CONSELHO DA MAGISTRATURA. RECURSO ADMINISTRATIVO. SUSCITAÇÃO DE DÚVIDA. RECUSA DO REGISTRO DE IMÓVEIS DA COMARCA DE ITAPOÁ. RECURSO DOS INTERESSADOS. PLEITO DE REGISTRO DE CONTRATO DE COMPRA E VENDA DE LOTE URBANO CELEBRADO ENTRE LOTEADOR E TERCEIRO ADQUIRENTE. INGRESSO AO FÓLIO REAL OBSTADO POR VIOLAÇÃO AO PRINCÍPIO DA CONTINUIDADE. VENDEDOR QUE FIGURA COMO PROMISSÁRIO COMPRADOR NO OFÍCIO IMOBILIÁRIO. AUSÊNCIA DE TITULARIDADE DO DOMÍNIO. NECESSIDADE DE LAVRATURA DE ESCRITURA PÚBLICA DEFINITIVA E DO RECOLHIMENTO DE IMPOSTOS. APLICAÇÃO DO ART. 26. § 6º, DA LEI N. 6.766/79 QUE SE RESTRINGE AOS LOTEAMENTOS. NEGATIVA MANTIDA. DÚVIDA PROCEDENTE. RECURSO NÃO PROVIDO. 

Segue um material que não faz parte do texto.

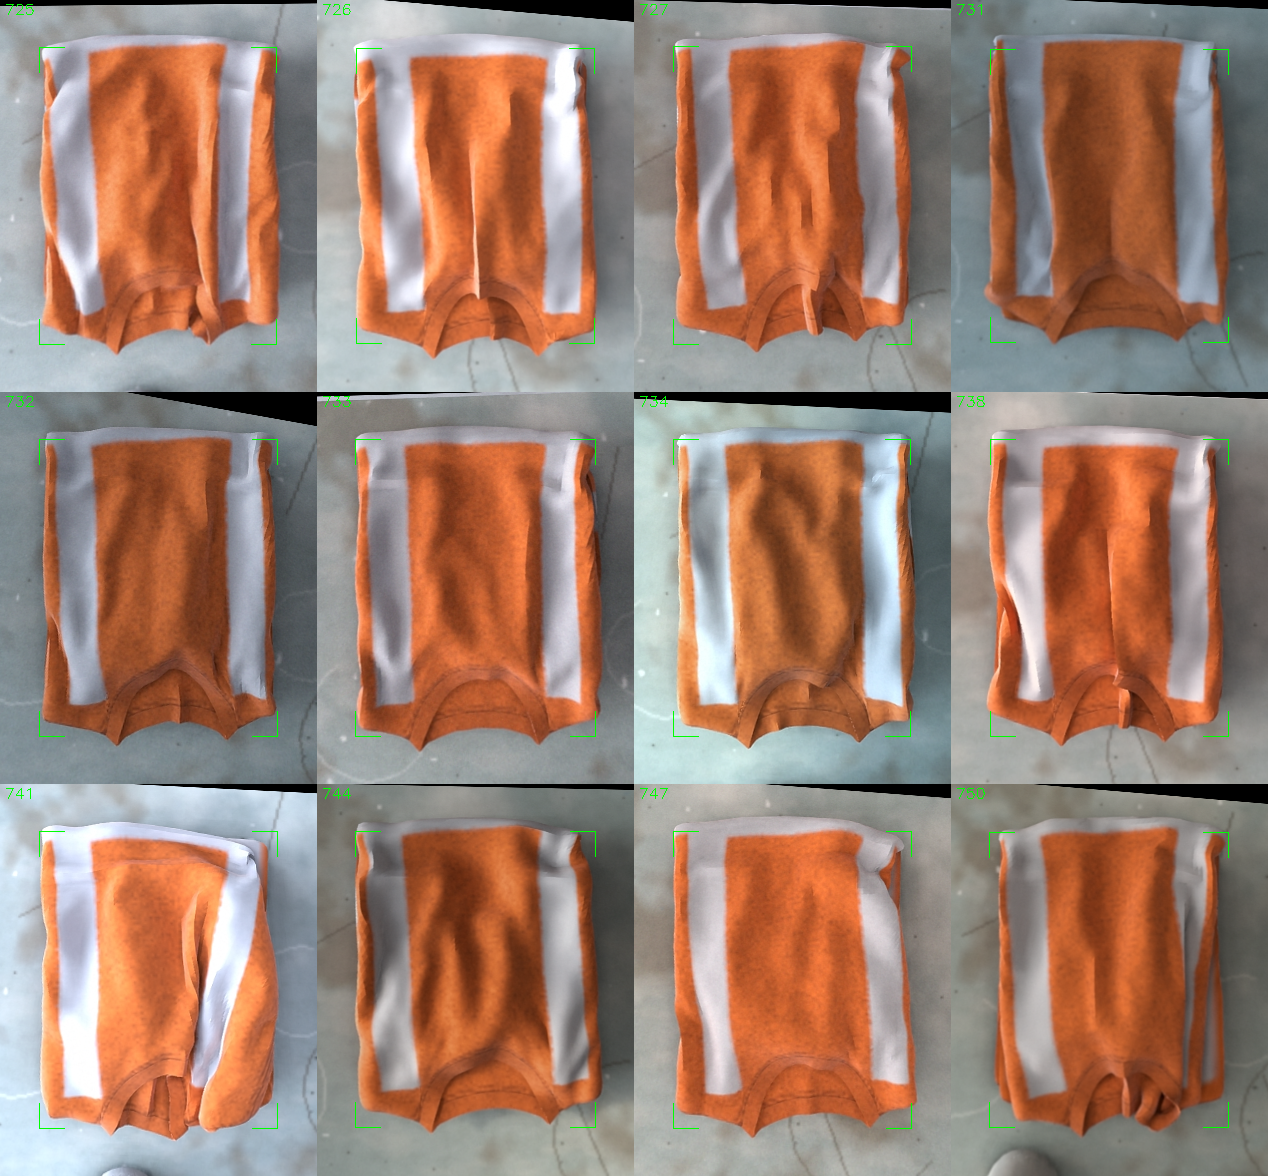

Como qualquer contrato preliminar, a escritura pública de compromisso de compra e venda produz efeitos meramente obrigacionais e não é título hábil à transferência do domínio e ao ingresso para registro perante o ofício de registro de imóveis, devendo ser observado o encadeamento dos atos praticados, em atenção ao princípio da continuidade



Somente aos lotes parcelados na forma da Lei n. 6.766/1979 admite-se o registro de compromisso de compra e venda perante o Registro de Imóveis como documento apto à transferência da propriedade imobiliária, o que não se aplica ao caso concreto, pois o documento antecede ao registro do loteamento.   



              Vistos, relatados e discutidos estes autos de Suscitação de Dúvida n. 0010541-87.2022.8.24.0710 formulado pelo Oficial Registrador do Ofício de Registro de Imóveis da Comarca de Itapoá.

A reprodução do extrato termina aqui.